I was also cheered by the number of tweets I got from people who did find the performance uncomfortable and hadn’t been sure why, or who had enjoyed the song but changed their mind after reading more about the context.
Especially those second people, who were open to seeing something they liked from a more critical perspective even in something they love as much as Eurovision, where fans identify so much with their favourite songs! YOU ROCK. Loreen, or your Eurovision patron of choice, would be proud.

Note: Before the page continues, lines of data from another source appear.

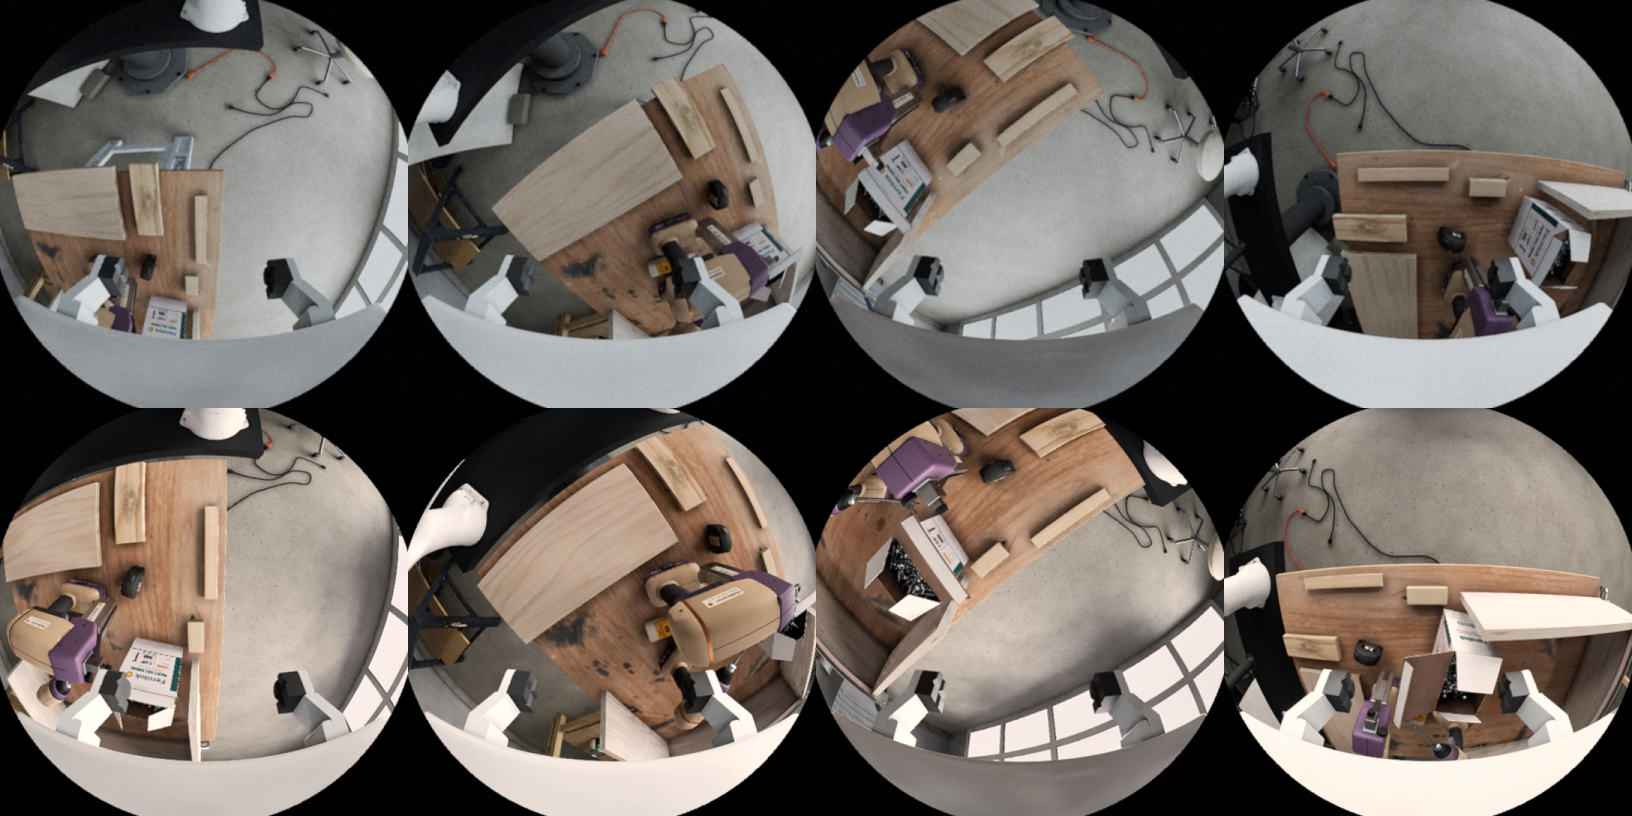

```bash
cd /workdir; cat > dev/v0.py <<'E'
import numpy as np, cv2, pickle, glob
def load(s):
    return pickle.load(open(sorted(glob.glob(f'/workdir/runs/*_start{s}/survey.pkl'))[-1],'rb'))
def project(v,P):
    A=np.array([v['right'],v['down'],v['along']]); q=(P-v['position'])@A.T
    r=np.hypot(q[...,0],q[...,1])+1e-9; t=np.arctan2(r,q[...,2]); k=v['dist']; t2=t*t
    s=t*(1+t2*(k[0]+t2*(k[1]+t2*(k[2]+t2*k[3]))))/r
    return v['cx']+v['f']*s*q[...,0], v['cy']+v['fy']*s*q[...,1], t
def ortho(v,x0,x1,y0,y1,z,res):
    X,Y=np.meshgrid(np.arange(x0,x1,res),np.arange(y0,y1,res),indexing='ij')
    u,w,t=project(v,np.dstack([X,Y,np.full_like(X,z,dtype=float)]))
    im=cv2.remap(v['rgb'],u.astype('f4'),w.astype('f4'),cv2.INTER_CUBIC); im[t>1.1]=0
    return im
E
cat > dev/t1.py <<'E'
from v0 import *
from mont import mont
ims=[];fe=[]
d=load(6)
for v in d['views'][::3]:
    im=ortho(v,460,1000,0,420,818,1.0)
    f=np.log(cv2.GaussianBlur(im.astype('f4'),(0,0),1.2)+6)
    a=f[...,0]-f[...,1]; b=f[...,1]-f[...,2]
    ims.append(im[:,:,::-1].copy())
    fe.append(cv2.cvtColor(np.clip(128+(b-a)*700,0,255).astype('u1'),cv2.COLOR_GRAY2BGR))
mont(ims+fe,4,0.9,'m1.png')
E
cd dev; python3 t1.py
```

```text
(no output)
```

Things people on the internet have not said to me for explaining why the staging of the Dutch Eurovision entry look racist:
- [Racial slur.]
- Go back to your own country.
- [Another racial slur.]
- Any words the BBC wouldn’t be allowed to broadcast before 9 pm.
- [Racial slur.]
- [The same racial slur again.]
- [Racial slur mixed with homophobic remark.]
- Any of the bile that historians like Priyamvada Gopal get through the post.
- Any of the death threats that black academics who speak out about race have been getting.
This is because I am not a woman of colour speaking up about the racism that blights her life.